By Bulldog Drummond
Arsenal remain the lowest tackling club in the Premier League – Sheffield United have engaged in 35% more tackles than Arsenal during the course of this season. Although not as many as Leicester City who have put in 46% more tackles than Arsenal.
Team | Tackles | Fouls | Tackles/foul | Yellows | Fouls/Yellow |
Sheffield United | 490 | 372 | 1.32 | 57 | 6.53 |
Arsenal | 363 | 278 | 1.31 | 41 | 6.78 |
Leicester | 530 | 315 | 1.68 | 52 | 6.06 |
Liverpool | 407 | 303 | 1.34 | 33 | 9.18 |
What is so interesting however is how the referees then treat the clubs. Sheffield United, Arsenal and Liverpool all have fouls called in the same sort of order – between 1.31 and 1.34 tackles results in a foul.
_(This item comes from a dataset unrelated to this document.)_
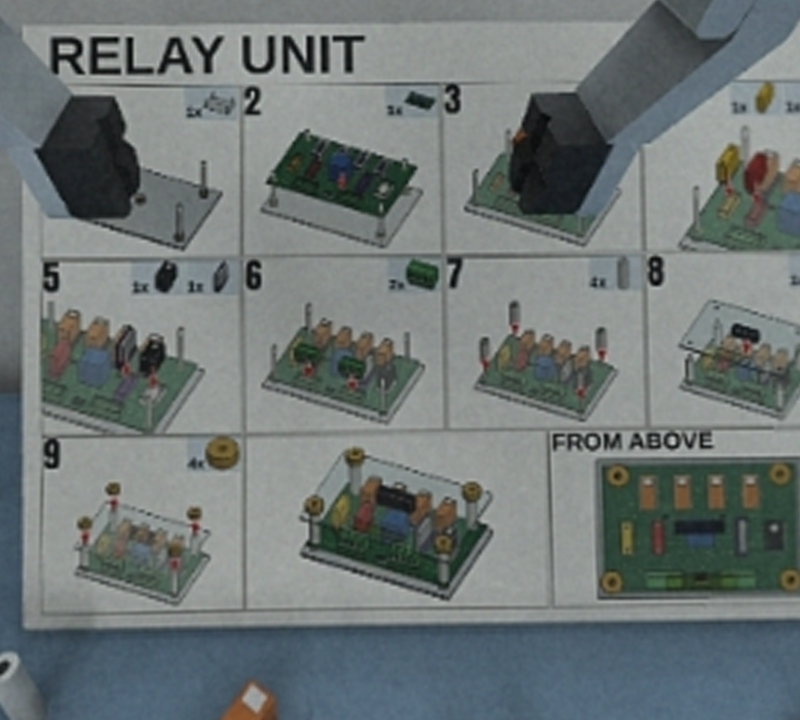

But Leicester can get away with 27% more tackles than other teams before a foul is called – giving them a huge advantage in defence.
But then look at the yellow cards that result. Arsenal have clearly learned their lesson and are slowly, through the season, tackling ever more carefully, and have 41 yellows. But Liverpool who have committed 25 more fouls than Arsenal still have eight fewer yellow cards.
It is when we see the final column we can see the staggering benefit Liverpool have in every game – they can commit 9.18 fouls before getting a yellow card. Mere mortals like Arsenal are on 6.78.
This is a staggering difference and one that the media utterly refuse to engage with, for the simple reason it casts serious doubt on what is going on between referees and Liverpool. Remember this is fouls against yellow cards – so the referee has already called the fouls, and yet he persistently won’t give out yellows when the foul is committed by a Liverpool player.
Maybe Liverpool have developed the ultimate in rotational fouling – maybe Arsenal should look and see what else is to be learned.
But to return to the Arsenal match. Both Sheffield United and Arsenal are penalised for tackles by fouls in the normal way, around the 1.32 level of tackles per fouls. But Sheffield United either haven’t learned how to play the referees or they really are a bunch of hearty roughs who deserve all those extra cards.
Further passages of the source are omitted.